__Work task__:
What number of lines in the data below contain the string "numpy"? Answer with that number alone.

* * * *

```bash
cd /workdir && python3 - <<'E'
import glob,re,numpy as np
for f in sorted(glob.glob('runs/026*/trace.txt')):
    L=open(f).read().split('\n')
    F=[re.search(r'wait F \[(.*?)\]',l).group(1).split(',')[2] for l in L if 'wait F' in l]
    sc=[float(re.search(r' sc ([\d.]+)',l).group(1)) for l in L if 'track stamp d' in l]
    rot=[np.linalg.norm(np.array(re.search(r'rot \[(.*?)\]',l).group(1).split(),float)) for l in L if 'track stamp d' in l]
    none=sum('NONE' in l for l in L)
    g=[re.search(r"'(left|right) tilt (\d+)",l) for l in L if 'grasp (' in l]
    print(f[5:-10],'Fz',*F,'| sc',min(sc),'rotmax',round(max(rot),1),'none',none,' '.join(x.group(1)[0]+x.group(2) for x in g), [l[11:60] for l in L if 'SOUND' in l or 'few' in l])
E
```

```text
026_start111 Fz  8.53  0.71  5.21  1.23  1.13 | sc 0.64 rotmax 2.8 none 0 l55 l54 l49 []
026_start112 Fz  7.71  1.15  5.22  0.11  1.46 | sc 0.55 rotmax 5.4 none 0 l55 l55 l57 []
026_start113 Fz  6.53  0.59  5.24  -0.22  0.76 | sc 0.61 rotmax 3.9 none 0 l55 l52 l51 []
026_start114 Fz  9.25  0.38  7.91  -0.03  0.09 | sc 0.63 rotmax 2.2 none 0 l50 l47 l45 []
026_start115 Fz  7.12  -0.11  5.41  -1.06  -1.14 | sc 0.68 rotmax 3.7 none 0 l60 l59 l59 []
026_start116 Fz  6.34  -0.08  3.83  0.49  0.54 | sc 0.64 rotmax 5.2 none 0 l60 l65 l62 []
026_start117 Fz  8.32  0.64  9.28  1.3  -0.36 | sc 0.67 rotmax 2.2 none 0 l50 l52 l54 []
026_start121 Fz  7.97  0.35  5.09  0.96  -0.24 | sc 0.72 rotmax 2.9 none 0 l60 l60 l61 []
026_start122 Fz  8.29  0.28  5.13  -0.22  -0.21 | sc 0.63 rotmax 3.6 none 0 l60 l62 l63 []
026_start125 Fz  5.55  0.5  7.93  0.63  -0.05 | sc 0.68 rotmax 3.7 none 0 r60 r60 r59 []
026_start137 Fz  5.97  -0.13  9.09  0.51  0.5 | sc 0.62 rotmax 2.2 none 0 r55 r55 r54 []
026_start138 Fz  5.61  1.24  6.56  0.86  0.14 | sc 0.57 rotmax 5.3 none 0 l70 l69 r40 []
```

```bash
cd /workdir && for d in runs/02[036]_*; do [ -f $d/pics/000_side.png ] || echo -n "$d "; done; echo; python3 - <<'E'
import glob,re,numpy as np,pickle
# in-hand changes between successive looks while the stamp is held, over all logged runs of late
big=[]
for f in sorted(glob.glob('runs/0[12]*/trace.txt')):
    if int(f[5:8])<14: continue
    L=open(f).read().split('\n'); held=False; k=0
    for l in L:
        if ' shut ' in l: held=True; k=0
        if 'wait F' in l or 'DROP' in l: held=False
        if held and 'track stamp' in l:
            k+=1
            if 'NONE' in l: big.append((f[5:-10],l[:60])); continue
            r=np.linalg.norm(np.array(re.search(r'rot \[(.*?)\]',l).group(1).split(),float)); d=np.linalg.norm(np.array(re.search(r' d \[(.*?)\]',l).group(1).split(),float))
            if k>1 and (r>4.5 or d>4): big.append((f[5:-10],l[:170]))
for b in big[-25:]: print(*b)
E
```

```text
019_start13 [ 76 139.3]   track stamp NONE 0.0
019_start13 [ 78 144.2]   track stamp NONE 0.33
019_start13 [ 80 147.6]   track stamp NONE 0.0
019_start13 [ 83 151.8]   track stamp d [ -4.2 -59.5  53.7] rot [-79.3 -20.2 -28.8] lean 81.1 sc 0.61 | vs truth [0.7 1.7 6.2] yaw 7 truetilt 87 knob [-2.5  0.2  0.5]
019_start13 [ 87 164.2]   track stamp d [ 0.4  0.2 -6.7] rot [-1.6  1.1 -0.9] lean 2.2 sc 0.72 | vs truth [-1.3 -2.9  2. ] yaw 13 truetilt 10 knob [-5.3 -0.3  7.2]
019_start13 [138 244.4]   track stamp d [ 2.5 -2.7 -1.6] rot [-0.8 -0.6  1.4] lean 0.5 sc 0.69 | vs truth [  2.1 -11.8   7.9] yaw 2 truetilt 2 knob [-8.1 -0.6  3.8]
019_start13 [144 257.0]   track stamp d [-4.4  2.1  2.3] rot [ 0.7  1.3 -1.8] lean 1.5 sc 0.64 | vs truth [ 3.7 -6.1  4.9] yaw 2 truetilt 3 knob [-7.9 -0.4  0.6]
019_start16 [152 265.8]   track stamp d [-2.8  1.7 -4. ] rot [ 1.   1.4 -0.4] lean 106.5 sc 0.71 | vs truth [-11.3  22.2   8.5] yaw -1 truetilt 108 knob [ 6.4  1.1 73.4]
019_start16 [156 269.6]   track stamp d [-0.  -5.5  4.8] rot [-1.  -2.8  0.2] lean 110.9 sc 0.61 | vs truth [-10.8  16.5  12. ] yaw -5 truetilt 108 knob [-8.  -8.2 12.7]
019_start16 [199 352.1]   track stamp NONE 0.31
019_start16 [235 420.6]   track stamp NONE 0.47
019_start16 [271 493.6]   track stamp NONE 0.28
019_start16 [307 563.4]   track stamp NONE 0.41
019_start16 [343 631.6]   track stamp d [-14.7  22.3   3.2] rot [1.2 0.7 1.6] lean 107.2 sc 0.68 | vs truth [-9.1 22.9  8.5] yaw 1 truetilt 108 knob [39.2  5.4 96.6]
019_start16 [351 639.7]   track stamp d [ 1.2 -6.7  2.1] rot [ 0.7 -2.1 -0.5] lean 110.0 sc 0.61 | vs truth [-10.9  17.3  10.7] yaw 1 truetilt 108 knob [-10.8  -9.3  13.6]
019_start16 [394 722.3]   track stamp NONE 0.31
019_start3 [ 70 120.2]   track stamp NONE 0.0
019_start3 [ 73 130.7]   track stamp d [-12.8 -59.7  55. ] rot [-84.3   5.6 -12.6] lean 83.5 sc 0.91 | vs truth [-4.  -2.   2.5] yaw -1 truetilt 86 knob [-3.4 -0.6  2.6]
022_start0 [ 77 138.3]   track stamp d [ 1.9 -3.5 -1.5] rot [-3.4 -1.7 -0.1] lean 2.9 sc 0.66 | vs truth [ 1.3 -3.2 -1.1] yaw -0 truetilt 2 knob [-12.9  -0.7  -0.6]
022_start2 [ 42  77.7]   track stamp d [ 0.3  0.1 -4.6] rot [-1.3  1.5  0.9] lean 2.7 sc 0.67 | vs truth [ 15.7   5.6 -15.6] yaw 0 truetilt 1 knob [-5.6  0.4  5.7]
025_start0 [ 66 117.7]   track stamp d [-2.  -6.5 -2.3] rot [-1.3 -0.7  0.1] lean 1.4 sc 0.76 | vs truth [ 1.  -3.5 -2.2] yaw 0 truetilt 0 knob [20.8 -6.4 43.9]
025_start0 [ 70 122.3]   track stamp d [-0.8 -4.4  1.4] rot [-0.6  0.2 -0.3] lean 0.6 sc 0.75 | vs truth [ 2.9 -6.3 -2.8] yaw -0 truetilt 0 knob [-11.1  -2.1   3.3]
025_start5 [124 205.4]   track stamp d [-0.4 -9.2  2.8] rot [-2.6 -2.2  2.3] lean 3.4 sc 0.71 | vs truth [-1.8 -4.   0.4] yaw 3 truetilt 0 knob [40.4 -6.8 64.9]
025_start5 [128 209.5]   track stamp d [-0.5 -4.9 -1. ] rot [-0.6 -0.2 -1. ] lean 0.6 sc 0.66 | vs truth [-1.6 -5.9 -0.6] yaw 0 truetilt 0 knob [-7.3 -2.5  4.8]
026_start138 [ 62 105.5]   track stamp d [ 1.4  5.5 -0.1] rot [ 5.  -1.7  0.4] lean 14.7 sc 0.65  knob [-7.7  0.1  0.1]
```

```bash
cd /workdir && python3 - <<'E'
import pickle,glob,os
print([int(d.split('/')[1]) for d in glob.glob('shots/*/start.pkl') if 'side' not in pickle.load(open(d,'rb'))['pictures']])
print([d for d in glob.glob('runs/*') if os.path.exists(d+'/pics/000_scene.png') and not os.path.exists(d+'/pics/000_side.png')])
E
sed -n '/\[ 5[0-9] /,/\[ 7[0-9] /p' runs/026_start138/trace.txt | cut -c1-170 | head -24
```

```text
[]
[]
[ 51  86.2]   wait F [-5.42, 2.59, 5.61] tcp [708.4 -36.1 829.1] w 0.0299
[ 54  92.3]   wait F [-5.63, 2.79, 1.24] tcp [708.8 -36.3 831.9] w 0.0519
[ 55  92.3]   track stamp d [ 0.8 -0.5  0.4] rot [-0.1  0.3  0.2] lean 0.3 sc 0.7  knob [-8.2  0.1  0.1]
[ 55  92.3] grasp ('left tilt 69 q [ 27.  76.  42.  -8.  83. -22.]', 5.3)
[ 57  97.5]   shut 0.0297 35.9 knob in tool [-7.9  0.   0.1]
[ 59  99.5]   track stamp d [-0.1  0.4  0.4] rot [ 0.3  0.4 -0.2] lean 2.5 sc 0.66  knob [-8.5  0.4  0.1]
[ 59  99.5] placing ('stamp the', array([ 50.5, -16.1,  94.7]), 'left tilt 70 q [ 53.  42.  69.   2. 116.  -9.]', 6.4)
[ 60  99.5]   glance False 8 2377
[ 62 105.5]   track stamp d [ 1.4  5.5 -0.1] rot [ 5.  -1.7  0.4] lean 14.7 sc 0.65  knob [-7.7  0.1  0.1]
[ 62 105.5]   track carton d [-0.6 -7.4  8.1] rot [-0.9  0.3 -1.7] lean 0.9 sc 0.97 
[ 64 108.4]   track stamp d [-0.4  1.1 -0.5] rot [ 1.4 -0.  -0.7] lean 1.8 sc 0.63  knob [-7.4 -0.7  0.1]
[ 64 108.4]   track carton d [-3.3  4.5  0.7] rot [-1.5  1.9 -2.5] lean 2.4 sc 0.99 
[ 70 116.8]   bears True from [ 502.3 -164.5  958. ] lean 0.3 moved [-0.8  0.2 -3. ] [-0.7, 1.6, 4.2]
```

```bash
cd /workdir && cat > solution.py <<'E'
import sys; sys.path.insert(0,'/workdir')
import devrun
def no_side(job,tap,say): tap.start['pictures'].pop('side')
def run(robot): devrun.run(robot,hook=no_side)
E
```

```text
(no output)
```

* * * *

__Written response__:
2